My father, a salesman, liked to tell this joke to his customers:
At the inauguration of a U.S. president, a man in the audience turns to the man next to him and starts a conversation:
“You see the man up there?”
“Yes, that’s the next president.”
“Well, he is my son!”
“You must be very proud”
“Well course, I am, his brother is A DOCTOR!”
My mother took a more somber view of my accomplishment. She was born in Vienna in the 1930s, and her hope for a career in medicine ended as a consequence of World War II. Instead, she passed on her passion for medicine to myself who became a psychiatrist and my brother who entered neurology.
I am asked frequently to preceptor pre-medical college students and discuss their career choice. The advice and direction I give them is so succinct and zen-like it seems to lack any guidance at all. I tell them, “The only reason to become a doctor is if you want to be a doctor.” If they are quizzical and question me further, I explain: “Do not spend the considerable amount of time, study and money to become a doctor for any other reason, not the perceived income, not the desired prestige, not for any other reason, except to spend your life practicing medicine in whatever form medicine will take in the future.” This perspective comes from my own experience and journey.
It was 15 years from the time I decided to enroll in pre-medical studies to the time I saw my first patient as a licensed, practicing physician in an Appalachian community working in the U.S. Public Health Service. I was inspired to become a doctor, specifically a psychiatrist, after reading “The Fifty Minute Hour,” a collection of classic psychoanalytic case studies by Robert Linder, a psychoanalyst. This inspiration had no place in the U.S. Public Health Service community mental health center, where the need was to medicate schizophrenics and bipolar patients and keep depressed and anxious patients out of the hospital. Furthermore, Prozac and Zoloft had been recently introduced to the clinical market, psychiatry irrevocably changed, and my entire training became seemingly inconsequential. What was once a field of case formulation, psychotherapies and inpatient treatments marked by tedious laboratory and medical workups to start tricyclic antidepressants became a burgeoning outpatient field with an increasing emphasis and eventual reorientation to a medical and biological model.

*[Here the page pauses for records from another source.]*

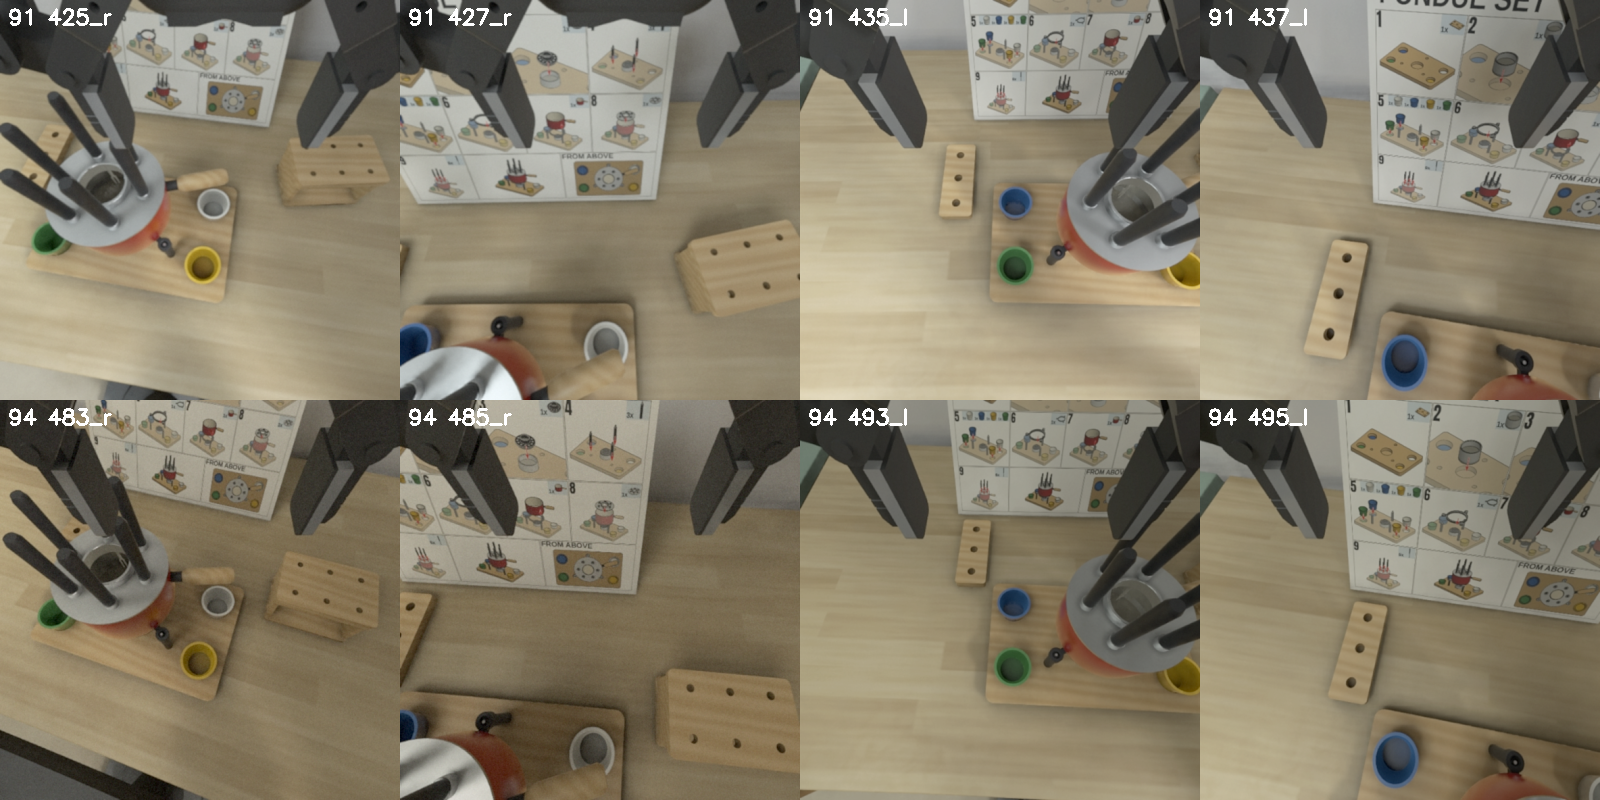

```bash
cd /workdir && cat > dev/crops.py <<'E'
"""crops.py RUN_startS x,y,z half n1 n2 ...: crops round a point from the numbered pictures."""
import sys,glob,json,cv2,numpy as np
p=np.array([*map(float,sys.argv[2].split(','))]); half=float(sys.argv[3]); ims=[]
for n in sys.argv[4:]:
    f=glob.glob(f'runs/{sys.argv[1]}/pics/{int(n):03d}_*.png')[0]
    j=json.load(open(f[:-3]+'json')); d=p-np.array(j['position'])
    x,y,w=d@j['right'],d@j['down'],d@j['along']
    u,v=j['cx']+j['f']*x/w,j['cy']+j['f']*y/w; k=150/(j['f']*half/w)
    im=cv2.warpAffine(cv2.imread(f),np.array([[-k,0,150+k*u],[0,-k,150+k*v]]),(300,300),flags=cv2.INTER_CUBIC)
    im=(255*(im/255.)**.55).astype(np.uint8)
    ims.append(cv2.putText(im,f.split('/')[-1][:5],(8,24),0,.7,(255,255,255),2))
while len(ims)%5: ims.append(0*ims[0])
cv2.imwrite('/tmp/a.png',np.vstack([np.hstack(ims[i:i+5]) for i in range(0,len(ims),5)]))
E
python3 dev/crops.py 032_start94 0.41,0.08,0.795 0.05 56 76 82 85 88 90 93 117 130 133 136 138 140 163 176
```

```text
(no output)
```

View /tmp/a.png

Prozac had recast psychiatry in 1986 the way Penicillin changed internal medicine in 1942. So, the field of medicine I thought I was entering and was trained in was altogether different at the end of the process, 15 years later. I adapted and have become an apt clinical psychiatrist in both psychopharmacology and psychotherapy.
In medicine, expeditious change has become common and assumed. Cures are expected; innovation is demanded. Developments have encompassed the commerce of treatment and the analysis of care. The way psychiatrists are paid has changed from cash, $50 for an analytic hour in 1974, to an array of insurance plan reimbursements. Managed care and actuary-driven models are imposed on clinical skill, intuition and judgment. The medical system is periodically dismissed as broken or overwhelmingly complicated. So, for a student contemplating a career as a doctor, it is not possible to know what it will actually mean to be a doctor in the 15 to 20 years the education will take.
But, as I also tell those who ask me, despite the inevitability of change in medicine and the unknowingness of the outcome of a medical education, one thing is certain for any prospective doctor: There will always be the need for healers, and there will always be those who need their help.